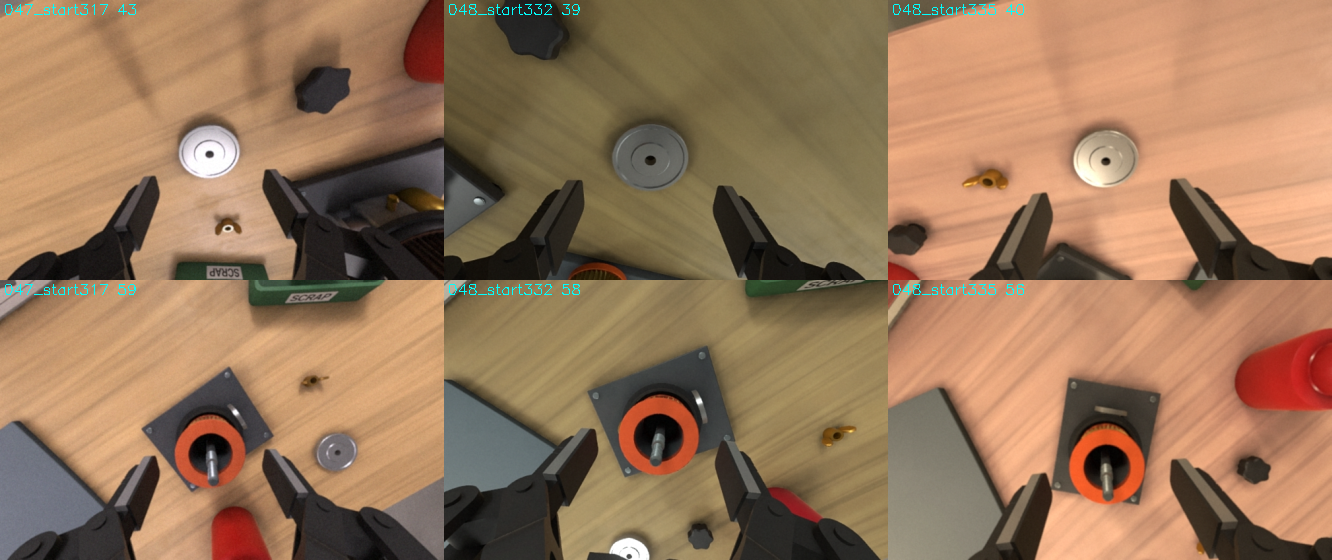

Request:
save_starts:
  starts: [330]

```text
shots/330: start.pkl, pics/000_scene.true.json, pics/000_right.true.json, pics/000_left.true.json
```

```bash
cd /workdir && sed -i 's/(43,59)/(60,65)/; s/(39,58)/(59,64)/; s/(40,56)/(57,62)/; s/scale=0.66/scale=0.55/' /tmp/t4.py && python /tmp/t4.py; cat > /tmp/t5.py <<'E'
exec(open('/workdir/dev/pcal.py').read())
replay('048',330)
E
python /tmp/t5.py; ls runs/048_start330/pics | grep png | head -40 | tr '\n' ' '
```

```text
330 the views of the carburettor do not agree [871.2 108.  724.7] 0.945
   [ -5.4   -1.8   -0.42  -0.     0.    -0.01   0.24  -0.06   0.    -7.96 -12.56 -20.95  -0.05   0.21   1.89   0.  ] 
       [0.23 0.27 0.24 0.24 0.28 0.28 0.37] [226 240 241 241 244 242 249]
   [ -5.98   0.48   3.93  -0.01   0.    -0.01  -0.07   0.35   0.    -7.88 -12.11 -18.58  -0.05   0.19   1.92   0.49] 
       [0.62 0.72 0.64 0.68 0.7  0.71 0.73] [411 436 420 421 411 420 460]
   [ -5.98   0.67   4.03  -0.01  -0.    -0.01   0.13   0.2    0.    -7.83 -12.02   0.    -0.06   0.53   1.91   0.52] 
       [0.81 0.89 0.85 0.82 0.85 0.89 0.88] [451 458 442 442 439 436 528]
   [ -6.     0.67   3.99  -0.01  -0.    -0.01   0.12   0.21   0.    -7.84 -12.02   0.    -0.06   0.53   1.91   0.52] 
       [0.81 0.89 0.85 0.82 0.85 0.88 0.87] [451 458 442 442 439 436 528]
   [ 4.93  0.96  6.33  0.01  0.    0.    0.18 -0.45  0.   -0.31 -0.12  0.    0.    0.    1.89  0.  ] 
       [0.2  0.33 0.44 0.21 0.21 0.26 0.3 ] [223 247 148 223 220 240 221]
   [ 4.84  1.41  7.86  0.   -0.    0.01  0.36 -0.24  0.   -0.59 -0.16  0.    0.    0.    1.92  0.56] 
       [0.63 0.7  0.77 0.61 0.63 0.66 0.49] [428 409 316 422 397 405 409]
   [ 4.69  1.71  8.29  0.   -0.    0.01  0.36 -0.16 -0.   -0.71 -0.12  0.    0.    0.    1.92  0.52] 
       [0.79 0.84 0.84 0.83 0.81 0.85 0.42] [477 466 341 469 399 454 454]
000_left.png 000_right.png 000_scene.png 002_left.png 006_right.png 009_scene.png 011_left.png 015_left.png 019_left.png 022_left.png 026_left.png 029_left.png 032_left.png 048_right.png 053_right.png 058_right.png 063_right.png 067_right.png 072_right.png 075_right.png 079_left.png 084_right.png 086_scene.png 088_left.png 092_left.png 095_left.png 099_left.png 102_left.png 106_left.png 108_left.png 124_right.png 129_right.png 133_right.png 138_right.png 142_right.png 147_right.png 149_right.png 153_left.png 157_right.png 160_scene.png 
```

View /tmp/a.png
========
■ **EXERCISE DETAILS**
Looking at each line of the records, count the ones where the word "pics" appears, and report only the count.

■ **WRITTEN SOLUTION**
2